В местной школе сегодня торжественный вечер. Она тоже направляется туда. Поспешает. Бережет прическу. И шлейф заморских духов летит за ней в сыром и плотном воздухе. Он уже встретил не одну такую поспешающую барышню, пока таскался с этой идиотской сумкой вокруг этой идиотской школы.
Сегодня у всех были дела поблизости от школы. И у него тоже.
Не удержавшись, он сунул руку в недра влажного и холодного сумочного нейлона, под луковые перья, и нащупал удобно и плотно лежащее вороненое тело пистолета. Под курткой пистолет ему мешал. В сумке ему тоже не место, но он потом его поудобнее переложит.
Неизвестно, как все остальные, а он свое сегодняшнее дело обязательно сделает.
Один выстрел. Только и всего.
* * *— Смотри, смотри — неужели это Потапов приехал?!
— Где?! Где Потапов?!
— Да тише ты, не ори!
— Да вон смотри! Ты что, не узнаешь его?!
— А мне тоже говорили, что он будет, но я даже…
— Он же ни разу не приезжал за все пятнадцать лет!..
— А зачем ему приезжать, на тебя посмотреть, что ли?
— Да тихо, говорю же!.. Неприлично, вы что, не понимаете?!
— Да ладно, можно подумать, что он нас слышит!
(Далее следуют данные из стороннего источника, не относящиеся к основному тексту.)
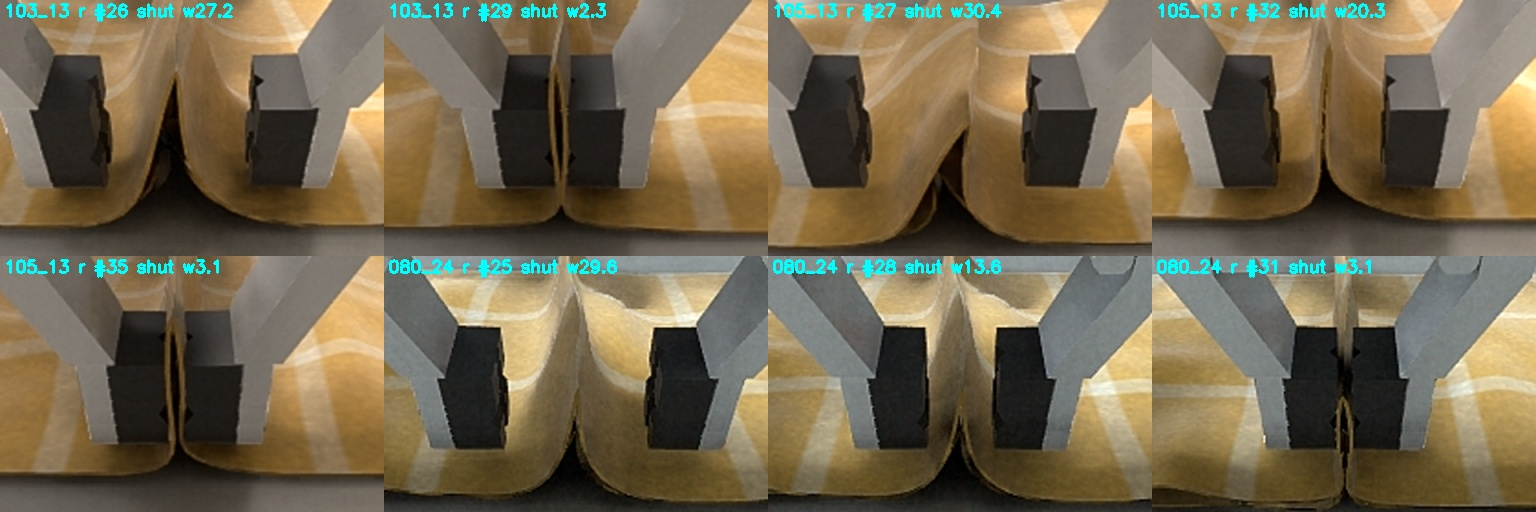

Ему до нас и дела-то никакого нет!
— Ему, может, и нет, а охране есть! Вон косится!.. Моментально в морду даст!
Потапов услышал, как охранник за его спиной тихонько хмыкнул. Такие диалоги-монологи, а также более широкоформатные обсуждения — с тем или иным отклонением от услышанного текста они выслушивали регулярно.